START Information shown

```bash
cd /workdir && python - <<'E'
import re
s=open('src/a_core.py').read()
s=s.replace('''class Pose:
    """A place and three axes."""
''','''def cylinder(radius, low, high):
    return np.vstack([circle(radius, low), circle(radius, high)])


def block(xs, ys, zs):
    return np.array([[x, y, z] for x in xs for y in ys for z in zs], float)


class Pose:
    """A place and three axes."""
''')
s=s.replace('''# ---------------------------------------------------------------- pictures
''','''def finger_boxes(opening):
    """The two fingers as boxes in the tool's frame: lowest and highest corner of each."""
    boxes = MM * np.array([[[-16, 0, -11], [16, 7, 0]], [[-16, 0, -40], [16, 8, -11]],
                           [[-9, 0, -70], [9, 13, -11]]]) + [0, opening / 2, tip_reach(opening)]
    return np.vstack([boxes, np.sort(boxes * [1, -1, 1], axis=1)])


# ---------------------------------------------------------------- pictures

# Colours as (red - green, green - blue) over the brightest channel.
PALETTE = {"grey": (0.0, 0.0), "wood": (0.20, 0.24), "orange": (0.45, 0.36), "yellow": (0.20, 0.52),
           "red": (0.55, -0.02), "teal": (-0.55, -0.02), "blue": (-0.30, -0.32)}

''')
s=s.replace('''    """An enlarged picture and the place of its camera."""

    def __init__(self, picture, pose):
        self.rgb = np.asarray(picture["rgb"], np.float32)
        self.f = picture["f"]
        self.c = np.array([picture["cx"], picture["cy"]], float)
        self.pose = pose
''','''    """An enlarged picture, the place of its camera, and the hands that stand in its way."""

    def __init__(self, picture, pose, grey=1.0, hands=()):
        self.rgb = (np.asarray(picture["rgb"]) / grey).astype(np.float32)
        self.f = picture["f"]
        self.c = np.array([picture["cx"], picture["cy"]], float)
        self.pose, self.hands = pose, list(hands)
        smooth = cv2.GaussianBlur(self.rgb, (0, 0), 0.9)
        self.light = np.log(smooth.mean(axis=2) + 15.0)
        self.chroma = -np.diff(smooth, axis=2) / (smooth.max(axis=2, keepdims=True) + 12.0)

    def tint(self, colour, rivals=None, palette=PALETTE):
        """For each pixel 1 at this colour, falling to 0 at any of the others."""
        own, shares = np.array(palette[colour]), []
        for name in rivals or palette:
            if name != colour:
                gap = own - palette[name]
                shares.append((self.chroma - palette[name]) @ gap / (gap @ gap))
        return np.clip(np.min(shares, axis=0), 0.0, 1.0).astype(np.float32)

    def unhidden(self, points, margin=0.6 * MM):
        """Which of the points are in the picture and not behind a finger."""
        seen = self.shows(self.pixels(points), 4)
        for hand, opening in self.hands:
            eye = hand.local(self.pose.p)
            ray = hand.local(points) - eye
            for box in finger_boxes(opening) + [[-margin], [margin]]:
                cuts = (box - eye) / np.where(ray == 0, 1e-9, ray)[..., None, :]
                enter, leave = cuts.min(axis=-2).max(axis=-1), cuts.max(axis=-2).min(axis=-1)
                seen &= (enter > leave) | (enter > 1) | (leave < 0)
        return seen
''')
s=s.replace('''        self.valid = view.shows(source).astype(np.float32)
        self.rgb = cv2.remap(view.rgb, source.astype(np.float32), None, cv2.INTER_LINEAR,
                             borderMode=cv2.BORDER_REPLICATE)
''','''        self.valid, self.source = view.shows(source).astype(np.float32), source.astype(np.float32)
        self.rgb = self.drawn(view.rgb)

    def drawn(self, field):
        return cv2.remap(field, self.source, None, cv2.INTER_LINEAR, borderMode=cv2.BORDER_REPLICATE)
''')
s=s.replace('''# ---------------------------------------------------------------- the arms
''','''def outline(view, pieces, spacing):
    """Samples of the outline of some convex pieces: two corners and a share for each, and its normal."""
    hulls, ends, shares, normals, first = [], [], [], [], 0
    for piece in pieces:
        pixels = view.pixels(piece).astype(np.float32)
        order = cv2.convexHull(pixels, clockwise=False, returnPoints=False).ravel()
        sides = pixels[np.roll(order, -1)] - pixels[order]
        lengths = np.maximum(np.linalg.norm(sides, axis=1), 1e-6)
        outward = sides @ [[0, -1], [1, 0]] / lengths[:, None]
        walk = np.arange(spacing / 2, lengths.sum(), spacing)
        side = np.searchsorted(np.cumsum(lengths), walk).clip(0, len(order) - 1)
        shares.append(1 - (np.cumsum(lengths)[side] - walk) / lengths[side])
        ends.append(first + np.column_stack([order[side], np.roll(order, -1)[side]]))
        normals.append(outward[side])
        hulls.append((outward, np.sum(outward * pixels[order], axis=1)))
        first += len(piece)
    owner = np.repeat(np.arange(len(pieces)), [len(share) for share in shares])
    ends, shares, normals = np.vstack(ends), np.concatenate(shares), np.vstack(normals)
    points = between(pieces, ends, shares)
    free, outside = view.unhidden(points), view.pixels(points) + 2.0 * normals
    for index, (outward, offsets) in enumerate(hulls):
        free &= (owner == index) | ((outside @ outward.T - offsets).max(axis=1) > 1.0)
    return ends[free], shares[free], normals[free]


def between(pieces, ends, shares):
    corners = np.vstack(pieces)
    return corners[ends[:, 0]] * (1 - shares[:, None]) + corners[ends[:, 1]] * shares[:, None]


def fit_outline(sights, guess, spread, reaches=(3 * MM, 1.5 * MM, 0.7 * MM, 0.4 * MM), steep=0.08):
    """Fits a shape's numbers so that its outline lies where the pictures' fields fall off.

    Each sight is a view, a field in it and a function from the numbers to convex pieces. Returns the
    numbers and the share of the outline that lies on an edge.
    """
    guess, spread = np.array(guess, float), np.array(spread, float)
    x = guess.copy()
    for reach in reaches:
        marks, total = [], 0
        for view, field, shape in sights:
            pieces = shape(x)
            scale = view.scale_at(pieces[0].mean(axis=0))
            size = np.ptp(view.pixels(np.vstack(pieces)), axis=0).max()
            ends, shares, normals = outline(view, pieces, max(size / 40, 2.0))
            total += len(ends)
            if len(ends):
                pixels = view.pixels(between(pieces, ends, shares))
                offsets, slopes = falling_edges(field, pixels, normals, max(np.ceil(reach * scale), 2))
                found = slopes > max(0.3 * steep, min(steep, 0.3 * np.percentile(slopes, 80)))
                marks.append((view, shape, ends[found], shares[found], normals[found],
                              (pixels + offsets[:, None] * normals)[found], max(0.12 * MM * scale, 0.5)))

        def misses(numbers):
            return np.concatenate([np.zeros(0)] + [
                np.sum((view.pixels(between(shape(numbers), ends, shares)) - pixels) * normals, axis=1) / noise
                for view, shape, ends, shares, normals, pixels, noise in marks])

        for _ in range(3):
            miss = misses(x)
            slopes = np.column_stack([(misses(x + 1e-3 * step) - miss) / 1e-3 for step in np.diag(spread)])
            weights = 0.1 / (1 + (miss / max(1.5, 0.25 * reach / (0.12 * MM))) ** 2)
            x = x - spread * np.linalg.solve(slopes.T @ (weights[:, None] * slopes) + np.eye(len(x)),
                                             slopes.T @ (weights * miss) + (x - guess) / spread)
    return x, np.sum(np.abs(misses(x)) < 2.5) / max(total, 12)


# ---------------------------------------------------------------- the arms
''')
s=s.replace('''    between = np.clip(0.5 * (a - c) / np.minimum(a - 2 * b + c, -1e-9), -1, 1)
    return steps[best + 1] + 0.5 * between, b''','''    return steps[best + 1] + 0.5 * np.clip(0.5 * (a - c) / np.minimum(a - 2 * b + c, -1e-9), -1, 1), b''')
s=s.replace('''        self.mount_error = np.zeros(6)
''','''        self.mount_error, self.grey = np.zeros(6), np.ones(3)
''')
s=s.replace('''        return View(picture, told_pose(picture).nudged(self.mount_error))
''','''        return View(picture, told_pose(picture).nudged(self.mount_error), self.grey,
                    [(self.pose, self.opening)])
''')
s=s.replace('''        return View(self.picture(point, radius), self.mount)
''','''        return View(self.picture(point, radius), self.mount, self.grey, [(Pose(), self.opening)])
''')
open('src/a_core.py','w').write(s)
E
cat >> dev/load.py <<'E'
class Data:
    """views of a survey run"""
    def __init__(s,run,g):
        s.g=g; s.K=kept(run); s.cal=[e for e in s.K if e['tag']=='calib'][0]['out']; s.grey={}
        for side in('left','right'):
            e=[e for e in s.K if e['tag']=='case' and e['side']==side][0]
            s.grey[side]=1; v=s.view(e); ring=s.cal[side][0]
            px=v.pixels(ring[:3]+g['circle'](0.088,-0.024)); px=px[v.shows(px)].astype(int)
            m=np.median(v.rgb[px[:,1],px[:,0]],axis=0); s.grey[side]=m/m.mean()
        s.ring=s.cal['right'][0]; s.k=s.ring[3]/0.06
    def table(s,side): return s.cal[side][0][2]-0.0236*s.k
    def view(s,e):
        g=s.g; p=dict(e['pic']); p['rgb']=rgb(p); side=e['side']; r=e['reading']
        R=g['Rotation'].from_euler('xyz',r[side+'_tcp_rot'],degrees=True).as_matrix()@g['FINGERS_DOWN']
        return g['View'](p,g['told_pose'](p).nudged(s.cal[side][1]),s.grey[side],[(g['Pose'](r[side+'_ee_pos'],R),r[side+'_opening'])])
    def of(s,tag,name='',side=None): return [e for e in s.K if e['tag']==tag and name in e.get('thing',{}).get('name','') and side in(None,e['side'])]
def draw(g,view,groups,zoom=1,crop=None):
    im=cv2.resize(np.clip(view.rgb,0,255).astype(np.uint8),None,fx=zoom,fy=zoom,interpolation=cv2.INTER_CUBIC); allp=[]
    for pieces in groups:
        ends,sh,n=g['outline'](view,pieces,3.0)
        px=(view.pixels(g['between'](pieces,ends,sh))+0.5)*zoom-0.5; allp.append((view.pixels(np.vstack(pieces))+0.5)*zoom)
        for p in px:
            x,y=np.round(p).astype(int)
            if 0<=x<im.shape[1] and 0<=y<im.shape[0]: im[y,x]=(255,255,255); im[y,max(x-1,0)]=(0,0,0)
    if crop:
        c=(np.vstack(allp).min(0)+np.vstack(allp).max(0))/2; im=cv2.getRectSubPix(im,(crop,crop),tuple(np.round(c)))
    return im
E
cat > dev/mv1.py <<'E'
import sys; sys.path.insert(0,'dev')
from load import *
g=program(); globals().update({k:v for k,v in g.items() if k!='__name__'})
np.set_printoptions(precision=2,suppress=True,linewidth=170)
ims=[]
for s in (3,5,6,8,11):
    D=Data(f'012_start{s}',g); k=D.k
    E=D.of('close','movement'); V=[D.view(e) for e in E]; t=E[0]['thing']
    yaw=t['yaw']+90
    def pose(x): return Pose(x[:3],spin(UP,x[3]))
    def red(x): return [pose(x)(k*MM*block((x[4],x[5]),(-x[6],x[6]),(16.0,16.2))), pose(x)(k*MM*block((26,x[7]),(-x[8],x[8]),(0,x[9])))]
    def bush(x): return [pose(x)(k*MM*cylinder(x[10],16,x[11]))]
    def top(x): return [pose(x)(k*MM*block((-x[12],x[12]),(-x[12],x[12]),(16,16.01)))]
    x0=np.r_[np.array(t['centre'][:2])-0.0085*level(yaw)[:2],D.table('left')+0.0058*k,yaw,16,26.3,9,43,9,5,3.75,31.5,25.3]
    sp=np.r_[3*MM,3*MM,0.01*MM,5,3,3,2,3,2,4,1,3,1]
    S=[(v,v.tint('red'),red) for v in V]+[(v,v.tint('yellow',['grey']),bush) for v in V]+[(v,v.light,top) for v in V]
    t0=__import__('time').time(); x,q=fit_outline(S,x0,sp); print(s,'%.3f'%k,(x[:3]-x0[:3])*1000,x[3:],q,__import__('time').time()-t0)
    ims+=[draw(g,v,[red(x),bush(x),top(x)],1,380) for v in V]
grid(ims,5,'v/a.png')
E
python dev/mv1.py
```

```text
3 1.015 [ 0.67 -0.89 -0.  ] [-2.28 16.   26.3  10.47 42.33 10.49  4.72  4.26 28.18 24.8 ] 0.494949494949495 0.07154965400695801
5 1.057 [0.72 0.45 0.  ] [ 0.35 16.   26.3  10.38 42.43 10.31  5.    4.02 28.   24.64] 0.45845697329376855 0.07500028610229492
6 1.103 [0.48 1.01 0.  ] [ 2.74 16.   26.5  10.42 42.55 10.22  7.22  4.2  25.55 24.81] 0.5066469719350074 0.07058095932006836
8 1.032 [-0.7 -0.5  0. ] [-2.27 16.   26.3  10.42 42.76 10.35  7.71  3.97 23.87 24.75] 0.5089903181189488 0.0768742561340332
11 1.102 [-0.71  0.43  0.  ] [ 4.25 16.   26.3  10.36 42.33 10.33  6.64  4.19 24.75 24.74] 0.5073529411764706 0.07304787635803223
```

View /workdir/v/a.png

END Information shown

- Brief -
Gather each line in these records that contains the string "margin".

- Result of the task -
    def unhidden(self, points, margin=0.6 * MM):
            for box in finger_boxes(opening) + [[-margin], [margin]]:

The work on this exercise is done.